По окончании академии Притчард получил звание прапорщика. Симпатичный молодой человек, голубоглазый шатен ростом около ста семидесяти пяти сантиметров, он был худощав (весил около шестидесяти пяти килограммов) и отличался гордой осанкой. Нэнси вспоминала, что старший брат выглядел уверенным в себе, но не высокомерным. Красивое овальное лицо всегда было несколько задумчивым. Он сменил нескольких подруг, но жениться не спешил. Казалось, что главное для него – карьера, дружба, забота о сестре.

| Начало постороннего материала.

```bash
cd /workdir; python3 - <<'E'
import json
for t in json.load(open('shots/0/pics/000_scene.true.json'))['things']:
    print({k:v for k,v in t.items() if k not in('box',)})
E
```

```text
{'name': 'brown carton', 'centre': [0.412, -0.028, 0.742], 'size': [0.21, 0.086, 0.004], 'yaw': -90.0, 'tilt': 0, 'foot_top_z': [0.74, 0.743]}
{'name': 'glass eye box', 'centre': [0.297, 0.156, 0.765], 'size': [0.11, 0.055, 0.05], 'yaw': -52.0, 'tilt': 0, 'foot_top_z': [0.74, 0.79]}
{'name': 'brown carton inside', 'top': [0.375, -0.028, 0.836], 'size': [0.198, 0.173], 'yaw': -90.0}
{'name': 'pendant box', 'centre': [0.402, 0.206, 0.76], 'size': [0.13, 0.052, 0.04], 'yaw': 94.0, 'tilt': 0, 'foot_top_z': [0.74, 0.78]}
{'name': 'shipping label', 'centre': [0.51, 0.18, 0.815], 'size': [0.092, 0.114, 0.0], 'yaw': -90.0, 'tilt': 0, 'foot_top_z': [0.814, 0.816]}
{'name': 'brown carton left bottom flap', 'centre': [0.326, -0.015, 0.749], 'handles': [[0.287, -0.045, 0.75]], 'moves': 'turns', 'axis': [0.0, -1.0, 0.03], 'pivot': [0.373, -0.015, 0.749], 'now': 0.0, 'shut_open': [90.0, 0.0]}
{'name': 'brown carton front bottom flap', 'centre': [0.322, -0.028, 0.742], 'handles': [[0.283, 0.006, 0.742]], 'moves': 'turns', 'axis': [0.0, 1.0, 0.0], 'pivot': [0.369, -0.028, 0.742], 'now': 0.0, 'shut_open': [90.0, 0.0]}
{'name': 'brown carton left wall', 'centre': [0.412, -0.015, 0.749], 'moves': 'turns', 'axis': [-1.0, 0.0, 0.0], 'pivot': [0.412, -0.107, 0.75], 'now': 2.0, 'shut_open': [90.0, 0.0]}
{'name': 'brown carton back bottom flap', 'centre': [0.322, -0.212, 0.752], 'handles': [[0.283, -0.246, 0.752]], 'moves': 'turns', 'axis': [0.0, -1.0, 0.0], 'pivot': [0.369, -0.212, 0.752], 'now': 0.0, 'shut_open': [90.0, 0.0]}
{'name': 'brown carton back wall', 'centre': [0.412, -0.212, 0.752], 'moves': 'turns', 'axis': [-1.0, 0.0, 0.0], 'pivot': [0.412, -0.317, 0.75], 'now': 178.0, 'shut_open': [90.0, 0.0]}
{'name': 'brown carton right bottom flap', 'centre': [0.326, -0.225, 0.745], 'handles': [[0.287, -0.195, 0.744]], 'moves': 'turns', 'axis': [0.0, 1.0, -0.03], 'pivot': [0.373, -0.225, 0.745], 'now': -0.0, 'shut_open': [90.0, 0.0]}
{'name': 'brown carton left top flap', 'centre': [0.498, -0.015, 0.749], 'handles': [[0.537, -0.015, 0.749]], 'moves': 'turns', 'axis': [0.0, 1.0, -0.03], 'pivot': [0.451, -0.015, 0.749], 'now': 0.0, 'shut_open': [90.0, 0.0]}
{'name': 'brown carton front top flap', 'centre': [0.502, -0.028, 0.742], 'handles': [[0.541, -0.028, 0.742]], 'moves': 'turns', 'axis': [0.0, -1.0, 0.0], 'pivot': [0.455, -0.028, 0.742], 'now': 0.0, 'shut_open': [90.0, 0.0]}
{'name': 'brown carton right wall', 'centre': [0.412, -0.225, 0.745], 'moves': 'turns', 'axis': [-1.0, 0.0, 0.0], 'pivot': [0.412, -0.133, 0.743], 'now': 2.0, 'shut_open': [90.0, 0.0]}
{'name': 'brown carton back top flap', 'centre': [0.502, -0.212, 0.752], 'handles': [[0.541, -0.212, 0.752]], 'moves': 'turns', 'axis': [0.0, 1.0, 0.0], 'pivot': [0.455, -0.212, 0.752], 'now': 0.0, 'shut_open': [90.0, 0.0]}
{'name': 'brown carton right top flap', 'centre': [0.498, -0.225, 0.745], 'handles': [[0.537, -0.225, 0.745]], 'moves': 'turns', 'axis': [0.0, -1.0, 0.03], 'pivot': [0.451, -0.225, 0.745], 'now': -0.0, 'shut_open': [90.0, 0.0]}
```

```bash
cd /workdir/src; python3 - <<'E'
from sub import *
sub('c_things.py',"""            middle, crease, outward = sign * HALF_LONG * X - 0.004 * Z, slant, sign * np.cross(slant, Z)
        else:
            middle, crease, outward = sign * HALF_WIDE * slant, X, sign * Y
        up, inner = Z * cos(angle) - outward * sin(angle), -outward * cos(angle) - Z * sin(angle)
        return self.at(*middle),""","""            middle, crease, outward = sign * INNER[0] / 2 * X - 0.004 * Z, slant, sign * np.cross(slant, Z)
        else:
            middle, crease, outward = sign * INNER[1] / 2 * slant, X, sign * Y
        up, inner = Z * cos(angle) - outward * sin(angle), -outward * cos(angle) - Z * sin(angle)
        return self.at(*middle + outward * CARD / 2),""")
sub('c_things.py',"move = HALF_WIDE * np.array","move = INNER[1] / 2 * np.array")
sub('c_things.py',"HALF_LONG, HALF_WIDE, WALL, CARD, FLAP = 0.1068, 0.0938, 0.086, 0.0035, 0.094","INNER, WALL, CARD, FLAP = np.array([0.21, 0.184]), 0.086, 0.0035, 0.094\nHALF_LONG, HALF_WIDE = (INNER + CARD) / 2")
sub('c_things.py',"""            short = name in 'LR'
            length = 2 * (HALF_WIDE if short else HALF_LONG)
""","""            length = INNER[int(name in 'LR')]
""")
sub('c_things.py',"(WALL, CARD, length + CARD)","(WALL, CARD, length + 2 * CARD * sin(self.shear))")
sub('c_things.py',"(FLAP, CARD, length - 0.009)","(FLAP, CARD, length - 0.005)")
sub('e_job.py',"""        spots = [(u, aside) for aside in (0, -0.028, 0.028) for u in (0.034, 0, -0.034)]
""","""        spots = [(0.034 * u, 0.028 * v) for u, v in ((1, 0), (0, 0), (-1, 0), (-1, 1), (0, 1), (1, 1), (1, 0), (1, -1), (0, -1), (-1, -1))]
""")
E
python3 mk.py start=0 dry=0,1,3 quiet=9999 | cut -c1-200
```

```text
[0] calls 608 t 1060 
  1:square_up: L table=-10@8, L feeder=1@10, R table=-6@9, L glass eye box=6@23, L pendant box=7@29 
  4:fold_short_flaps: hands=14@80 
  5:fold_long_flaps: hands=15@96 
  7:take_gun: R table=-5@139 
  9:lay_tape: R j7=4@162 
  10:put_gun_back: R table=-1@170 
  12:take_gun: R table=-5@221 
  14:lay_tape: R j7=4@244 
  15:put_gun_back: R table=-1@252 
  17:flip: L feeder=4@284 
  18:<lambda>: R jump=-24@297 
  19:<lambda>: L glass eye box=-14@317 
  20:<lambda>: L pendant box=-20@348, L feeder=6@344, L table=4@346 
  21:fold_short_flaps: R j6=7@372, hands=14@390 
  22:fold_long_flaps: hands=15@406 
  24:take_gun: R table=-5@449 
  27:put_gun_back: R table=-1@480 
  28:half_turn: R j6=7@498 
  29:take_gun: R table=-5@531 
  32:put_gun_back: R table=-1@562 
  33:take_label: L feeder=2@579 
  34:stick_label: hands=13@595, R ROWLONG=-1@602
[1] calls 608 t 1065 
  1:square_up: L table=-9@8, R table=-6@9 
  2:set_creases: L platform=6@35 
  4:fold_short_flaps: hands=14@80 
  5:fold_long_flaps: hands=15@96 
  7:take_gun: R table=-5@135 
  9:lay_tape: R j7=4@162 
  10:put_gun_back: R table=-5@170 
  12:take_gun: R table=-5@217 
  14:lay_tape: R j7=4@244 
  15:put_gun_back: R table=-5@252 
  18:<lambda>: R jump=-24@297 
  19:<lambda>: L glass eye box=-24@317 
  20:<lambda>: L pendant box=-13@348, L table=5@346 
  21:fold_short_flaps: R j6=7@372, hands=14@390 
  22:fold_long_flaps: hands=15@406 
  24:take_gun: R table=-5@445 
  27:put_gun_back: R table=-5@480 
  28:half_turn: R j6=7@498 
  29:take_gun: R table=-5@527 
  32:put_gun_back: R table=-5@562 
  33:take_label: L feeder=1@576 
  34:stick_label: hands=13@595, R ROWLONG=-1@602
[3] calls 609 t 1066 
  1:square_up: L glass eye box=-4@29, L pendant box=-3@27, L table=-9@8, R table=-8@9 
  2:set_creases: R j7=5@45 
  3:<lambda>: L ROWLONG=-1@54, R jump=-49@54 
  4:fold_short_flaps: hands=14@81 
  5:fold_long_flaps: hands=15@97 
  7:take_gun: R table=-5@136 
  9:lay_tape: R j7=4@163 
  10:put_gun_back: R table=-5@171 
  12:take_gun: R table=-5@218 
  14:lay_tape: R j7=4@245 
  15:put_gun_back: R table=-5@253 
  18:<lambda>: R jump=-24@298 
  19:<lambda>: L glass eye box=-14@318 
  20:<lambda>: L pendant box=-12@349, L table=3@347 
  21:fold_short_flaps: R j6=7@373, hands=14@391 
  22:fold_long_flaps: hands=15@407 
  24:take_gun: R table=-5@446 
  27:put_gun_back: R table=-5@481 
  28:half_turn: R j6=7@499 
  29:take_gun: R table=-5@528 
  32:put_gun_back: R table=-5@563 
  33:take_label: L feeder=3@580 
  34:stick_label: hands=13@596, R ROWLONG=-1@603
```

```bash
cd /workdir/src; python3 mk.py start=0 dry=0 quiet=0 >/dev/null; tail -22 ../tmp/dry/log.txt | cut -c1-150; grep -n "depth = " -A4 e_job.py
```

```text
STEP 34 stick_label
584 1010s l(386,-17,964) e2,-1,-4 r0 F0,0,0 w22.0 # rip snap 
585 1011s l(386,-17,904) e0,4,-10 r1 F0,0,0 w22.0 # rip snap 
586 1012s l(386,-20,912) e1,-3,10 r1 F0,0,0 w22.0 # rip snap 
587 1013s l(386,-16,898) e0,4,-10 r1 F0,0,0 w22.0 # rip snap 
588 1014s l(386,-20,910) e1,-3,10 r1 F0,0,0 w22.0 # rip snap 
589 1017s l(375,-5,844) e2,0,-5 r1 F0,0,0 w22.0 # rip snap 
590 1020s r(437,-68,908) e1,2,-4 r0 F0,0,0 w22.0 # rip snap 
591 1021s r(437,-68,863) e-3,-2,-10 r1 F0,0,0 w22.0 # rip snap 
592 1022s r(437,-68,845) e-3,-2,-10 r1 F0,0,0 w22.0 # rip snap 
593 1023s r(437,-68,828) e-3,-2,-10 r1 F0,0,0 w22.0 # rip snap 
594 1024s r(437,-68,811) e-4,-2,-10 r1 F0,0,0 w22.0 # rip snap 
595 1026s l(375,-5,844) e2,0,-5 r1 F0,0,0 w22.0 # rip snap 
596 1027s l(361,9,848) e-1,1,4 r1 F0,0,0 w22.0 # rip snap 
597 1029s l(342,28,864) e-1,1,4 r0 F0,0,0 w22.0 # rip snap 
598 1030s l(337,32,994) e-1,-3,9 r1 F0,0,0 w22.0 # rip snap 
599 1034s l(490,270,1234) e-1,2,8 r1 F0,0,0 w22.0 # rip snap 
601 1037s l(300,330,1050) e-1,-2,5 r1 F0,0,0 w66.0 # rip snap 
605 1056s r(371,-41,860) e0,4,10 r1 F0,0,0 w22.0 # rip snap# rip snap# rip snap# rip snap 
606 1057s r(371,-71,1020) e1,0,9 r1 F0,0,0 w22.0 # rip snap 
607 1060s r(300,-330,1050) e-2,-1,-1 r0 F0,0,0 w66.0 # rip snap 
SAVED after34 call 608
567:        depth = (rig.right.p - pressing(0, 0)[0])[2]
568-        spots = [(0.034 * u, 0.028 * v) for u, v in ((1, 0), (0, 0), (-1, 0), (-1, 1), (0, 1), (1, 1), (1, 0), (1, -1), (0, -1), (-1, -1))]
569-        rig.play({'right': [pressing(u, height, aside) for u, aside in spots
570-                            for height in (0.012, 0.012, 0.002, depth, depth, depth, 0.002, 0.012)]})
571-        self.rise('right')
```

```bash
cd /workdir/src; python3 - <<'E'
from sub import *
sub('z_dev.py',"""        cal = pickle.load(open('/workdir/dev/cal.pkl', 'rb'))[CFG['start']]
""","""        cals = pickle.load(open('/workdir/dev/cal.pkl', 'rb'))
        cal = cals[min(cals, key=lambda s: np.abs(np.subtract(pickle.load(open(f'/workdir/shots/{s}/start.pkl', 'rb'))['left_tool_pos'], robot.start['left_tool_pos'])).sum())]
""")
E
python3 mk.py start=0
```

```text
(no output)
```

В одном из первых своих назначений на борту корабля Береговой охраны в Беринговом проливе Причард очень сдружился с прапорщиком по имени Гарри «Тик» Морган. Джон решил, что приятель идеально подойдет для Нэнси:

– Он говорил: «Я берегу Нэнси для Тика, и Тика для Нэнси», – вспоминает сестра.


После службы на Аляске Притчард прошел летную подготовку и стал летчиком Береговой охраны[74] под № 82[75]. Он получил звание лейтенанта и был отправлен на авиабазу в Майами, где пробыл до февраля 1942 года. Нэнси, учившаяся в то время в колледже, провела во Флориде около полутора месяцев во время летних каникул. Тогда-то она и познакомилась с Тиком Морганом. Судьба соединила их, через два года они поженились и прожили в браке шесть десятилетий.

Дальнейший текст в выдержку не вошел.